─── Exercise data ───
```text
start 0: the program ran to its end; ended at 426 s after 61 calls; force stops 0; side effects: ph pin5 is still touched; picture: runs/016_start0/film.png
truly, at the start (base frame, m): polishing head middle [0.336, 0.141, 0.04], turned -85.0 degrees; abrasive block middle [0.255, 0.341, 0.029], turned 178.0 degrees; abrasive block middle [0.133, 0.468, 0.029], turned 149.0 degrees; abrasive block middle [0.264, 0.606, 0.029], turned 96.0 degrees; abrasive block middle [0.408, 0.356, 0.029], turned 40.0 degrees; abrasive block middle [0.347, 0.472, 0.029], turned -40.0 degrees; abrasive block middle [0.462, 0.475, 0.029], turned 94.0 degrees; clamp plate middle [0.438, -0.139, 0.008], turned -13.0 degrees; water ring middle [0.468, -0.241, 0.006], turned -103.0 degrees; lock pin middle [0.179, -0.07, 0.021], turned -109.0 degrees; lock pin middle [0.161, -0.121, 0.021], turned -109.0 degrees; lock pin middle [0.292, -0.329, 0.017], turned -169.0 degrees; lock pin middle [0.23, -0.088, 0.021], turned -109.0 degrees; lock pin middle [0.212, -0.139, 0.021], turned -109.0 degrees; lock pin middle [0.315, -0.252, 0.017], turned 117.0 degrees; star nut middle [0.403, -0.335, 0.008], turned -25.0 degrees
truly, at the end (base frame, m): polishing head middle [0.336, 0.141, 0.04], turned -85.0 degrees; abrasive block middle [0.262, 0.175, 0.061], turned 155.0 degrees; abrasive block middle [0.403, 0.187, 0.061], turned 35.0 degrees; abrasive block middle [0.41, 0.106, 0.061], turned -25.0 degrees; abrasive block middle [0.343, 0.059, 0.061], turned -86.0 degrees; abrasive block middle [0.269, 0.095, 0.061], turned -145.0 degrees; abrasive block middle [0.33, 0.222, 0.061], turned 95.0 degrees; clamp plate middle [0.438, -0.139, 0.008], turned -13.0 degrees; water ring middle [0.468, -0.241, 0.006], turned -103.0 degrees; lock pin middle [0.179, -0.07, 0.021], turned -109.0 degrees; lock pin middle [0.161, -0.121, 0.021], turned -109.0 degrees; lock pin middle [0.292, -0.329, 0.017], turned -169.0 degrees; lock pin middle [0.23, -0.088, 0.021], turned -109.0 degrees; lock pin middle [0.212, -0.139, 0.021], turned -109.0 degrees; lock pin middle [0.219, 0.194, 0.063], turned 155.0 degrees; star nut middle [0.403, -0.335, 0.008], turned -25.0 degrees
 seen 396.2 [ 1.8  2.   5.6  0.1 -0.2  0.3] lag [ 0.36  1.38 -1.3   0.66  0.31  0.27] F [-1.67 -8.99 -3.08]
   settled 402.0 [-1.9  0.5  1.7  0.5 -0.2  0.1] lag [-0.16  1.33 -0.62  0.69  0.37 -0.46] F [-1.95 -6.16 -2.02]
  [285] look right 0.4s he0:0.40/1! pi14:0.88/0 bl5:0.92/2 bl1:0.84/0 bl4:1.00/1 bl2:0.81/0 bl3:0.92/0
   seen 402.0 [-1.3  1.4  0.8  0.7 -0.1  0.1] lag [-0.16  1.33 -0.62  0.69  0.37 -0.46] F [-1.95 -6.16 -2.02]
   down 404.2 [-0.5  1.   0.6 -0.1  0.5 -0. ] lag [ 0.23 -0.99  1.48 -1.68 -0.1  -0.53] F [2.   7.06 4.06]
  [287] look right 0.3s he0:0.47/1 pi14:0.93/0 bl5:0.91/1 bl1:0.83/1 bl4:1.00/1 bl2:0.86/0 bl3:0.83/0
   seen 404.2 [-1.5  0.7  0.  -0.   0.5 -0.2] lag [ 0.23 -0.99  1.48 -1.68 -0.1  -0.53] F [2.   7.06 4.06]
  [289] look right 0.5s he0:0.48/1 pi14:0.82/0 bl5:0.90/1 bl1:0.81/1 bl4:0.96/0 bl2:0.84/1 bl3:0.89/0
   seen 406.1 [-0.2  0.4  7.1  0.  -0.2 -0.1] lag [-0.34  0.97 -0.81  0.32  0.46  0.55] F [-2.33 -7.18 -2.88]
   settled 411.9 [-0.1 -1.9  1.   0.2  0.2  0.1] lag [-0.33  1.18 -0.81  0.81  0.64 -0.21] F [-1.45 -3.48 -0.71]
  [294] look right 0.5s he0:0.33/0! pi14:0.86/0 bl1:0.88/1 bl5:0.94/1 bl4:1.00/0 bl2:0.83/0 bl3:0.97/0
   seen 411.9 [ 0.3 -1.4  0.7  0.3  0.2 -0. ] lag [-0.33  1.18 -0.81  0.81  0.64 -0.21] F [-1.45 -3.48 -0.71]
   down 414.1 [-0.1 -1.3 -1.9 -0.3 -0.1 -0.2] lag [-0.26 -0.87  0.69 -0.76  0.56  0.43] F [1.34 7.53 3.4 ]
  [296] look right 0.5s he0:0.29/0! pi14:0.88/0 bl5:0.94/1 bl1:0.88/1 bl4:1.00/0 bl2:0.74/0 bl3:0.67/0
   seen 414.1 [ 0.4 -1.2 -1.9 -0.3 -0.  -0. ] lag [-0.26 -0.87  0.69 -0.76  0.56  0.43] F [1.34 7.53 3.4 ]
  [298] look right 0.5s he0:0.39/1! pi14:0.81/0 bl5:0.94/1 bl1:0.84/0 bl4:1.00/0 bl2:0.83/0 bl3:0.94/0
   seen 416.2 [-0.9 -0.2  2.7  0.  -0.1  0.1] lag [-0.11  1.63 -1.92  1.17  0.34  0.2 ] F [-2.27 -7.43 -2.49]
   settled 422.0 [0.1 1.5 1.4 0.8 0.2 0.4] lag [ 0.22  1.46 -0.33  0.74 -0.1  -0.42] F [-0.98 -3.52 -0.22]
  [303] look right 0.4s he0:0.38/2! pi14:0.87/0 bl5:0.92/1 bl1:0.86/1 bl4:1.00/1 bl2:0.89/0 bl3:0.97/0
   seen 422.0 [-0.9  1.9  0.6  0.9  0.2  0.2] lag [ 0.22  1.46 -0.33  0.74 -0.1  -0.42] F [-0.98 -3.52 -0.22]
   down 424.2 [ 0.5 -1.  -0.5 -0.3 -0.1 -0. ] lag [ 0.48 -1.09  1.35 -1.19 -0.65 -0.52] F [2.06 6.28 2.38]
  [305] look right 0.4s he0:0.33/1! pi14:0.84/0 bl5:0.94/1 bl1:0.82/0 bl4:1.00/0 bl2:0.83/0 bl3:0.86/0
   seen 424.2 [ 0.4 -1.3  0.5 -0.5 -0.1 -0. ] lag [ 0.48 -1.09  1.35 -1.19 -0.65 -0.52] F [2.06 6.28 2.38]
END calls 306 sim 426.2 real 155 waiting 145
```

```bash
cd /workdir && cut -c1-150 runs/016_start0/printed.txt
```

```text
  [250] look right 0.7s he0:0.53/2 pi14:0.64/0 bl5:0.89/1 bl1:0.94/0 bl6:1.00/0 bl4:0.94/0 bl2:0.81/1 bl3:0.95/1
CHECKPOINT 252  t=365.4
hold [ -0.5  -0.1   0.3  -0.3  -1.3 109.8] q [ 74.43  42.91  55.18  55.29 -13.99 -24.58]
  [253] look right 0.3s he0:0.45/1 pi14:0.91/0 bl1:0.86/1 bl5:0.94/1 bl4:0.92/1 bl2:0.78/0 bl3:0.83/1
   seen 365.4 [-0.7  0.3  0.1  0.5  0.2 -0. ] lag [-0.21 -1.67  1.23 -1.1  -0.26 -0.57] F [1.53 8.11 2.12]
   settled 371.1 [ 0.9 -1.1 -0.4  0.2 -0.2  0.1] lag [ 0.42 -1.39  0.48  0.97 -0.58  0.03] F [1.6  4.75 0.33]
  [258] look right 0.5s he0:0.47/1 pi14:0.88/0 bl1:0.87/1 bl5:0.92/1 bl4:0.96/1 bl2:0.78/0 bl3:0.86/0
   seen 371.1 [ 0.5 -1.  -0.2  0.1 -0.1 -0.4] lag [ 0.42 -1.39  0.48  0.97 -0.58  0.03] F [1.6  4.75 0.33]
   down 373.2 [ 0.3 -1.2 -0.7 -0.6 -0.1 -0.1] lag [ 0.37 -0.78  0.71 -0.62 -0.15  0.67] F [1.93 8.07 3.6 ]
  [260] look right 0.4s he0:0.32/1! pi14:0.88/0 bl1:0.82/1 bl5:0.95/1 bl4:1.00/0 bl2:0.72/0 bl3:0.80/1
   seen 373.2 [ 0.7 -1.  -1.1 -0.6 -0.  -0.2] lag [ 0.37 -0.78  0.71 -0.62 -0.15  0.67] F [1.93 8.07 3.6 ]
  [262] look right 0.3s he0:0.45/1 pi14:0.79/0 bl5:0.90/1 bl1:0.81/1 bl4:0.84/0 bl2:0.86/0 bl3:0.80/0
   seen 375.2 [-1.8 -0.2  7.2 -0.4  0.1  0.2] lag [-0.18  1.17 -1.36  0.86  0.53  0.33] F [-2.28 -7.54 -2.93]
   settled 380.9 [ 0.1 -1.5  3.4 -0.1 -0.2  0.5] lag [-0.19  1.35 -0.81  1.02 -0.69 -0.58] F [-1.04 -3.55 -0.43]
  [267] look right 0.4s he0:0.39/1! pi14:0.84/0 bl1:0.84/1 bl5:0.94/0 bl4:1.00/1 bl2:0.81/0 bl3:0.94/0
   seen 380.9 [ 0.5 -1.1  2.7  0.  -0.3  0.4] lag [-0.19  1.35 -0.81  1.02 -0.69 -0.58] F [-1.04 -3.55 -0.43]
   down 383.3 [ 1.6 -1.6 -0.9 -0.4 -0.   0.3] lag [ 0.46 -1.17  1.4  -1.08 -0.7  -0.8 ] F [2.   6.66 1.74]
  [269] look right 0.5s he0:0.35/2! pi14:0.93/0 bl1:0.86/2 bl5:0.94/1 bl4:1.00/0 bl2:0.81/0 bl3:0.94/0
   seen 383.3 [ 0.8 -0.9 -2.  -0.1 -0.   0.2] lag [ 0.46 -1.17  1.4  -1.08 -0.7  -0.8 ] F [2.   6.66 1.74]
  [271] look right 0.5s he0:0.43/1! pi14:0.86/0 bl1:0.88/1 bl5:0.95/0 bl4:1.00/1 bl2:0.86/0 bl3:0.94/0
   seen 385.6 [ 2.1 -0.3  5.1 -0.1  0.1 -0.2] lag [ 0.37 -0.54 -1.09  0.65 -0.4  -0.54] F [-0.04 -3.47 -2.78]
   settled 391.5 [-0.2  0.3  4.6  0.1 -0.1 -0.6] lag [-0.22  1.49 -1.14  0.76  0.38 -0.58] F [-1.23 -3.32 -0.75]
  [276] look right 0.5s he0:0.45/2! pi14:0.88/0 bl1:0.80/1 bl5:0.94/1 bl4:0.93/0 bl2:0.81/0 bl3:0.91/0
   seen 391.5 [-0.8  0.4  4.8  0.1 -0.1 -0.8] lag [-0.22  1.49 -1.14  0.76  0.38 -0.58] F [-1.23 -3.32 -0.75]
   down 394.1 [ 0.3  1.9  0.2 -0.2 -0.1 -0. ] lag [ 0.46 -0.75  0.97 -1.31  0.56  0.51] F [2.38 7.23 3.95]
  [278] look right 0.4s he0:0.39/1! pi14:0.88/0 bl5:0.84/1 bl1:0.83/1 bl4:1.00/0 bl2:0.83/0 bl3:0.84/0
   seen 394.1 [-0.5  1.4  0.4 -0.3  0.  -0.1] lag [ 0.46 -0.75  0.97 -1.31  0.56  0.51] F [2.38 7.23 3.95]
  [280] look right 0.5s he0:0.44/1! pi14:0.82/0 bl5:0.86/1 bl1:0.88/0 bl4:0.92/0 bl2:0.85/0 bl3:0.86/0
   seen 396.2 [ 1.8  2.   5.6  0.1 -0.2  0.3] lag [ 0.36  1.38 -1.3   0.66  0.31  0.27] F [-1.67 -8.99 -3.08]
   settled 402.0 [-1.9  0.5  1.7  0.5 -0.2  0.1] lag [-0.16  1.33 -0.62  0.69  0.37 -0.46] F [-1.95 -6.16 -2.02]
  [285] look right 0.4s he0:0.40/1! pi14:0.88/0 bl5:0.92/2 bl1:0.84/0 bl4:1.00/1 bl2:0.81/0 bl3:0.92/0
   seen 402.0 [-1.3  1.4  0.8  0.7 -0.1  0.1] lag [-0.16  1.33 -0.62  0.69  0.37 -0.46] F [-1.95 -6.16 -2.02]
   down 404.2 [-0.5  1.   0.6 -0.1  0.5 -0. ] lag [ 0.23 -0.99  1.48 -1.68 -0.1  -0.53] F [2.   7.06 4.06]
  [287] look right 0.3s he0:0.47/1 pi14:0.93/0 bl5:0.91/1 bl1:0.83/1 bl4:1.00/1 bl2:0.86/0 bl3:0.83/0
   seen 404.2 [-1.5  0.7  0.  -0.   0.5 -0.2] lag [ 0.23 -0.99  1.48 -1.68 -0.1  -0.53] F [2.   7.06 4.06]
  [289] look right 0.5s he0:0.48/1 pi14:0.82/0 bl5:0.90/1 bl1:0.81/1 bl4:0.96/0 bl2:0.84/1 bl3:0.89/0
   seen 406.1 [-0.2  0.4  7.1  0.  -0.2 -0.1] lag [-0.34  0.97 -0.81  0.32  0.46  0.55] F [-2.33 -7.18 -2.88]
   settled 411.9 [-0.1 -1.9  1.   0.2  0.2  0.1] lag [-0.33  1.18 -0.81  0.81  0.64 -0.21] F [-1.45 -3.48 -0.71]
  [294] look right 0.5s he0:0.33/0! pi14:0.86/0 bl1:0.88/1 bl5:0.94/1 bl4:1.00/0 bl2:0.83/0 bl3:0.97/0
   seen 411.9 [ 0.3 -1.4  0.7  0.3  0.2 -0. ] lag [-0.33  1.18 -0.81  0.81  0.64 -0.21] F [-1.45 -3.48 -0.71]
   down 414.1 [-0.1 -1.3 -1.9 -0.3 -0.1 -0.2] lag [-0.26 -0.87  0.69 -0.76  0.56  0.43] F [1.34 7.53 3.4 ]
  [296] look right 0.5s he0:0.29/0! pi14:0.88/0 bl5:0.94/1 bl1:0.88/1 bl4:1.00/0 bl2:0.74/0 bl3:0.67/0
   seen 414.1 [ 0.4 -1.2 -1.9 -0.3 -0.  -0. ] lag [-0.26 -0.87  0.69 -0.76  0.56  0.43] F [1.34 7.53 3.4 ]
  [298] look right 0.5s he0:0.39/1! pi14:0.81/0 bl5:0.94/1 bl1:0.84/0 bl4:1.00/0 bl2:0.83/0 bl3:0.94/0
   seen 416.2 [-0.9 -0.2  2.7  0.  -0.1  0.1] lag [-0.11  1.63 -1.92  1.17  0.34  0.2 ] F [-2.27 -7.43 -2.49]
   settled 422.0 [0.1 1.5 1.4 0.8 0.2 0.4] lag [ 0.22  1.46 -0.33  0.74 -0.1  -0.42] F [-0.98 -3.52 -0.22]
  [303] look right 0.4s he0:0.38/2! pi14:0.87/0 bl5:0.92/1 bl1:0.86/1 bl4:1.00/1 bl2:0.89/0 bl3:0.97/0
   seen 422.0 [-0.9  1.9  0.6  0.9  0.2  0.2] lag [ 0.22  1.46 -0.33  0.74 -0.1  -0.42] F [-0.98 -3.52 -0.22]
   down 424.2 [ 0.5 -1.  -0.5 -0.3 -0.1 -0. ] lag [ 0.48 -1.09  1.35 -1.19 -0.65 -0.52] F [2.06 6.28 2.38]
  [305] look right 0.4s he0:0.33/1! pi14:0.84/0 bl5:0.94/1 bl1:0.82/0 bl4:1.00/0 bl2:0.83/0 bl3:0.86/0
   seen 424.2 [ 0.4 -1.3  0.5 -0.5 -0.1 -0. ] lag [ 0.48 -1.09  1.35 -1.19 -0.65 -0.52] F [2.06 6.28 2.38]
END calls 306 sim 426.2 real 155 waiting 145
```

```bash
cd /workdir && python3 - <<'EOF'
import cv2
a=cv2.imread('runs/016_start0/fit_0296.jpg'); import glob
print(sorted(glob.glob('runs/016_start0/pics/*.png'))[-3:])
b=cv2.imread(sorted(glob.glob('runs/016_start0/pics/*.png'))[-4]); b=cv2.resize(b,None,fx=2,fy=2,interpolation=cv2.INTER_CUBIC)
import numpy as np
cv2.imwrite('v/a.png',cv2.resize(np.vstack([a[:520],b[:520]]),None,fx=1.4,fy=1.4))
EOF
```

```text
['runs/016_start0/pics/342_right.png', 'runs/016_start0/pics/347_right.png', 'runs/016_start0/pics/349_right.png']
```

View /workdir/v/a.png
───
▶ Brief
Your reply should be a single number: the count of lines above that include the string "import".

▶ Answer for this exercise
3